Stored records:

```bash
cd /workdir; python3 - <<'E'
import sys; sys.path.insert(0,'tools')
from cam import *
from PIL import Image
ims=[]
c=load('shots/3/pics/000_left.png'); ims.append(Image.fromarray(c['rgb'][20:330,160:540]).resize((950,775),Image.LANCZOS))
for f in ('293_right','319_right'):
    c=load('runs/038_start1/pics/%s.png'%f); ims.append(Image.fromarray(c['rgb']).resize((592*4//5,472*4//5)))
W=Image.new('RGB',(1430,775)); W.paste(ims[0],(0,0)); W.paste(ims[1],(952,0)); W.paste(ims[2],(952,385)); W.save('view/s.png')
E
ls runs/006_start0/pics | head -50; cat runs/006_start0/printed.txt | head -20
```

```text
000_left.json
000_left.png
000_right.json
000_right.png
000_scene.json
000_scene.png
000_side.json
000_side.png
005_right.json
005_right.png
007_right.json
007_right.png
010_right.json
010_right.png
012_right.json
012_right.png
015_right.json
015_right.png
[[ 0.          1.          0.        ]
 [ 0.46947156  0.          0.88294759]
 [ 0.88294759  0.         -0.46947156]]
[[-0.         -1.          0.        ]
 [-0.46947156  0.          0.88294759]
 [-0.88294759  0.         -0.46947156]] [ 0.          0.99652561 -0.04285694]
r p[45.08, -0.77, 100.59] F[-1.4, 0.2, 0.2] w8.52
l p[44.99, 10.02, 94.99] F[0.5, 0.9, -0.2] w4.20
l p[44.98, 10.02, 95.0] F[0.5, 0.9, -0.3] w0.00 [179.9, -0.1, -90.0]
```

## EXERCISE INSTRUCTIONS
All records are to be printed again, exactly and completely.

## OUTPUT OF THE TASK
```bash
cd /workdir; python3 - <<'E'
import sys; sys.path.insert(0,'tools')
from cam import *
from PIL import Image
ims=[]
c=load('shots/3/pics/000_left.png'); ims.append(Image.fromarray(c['rgb'][20:330,160:540]).resize((950,775),Image.LANCZOS))
for f in ('293_right','319_right'):
    c=load('runs/038_start1/pics/%s.png'%f); ims.append(Image.fromarray(c['rgb']).resize((592*4//5,472*4//5)))
W=Image.new('RGB',(1430,775)); W.paste(ims[0],(0,0)); W.paste(ims[1],(952,0)); W.paste(ims[2],(952,385)); W.save('view/s.png')
E
ls runs/006_start0/pics | head -50; cat runs/006_start0/printed.txt | head -20
```

```text
000_left.json
000_left.png
000_right.json
000_right.png
000_scene.json
000_scene.png
000_side.json
000_side.png
005_right.json
005_right.png
007_right.json
007_right.png
010_right.json
010_right.png
012_right.json
012_right.png
015_right.json
015_right.png
[[ 0.          1.          0.        ]
 [ 0.46947156  0.          0.88294759]
 [ 0.88294759  0.         -0.46947156]]
[[-0.         -1.          0.        ]
 [-0.46947156  0.          0.88294759]
 [-0.88294759  0.         -0.46947156]] [ 0.          0.99652561 -0.04285694]
r p[45.08, -0.77, 100.59] F[-1.4, 0.2, 0.2] w8.52
l p[44.99, 10.02, 94.99] F[0.5, 0.9, -0.2] w4.20
l p[44.98, 10.02, 95.0] F[0.5, 0.9, -0.3] w0.00 [179.9, -0.1, -90.0]
```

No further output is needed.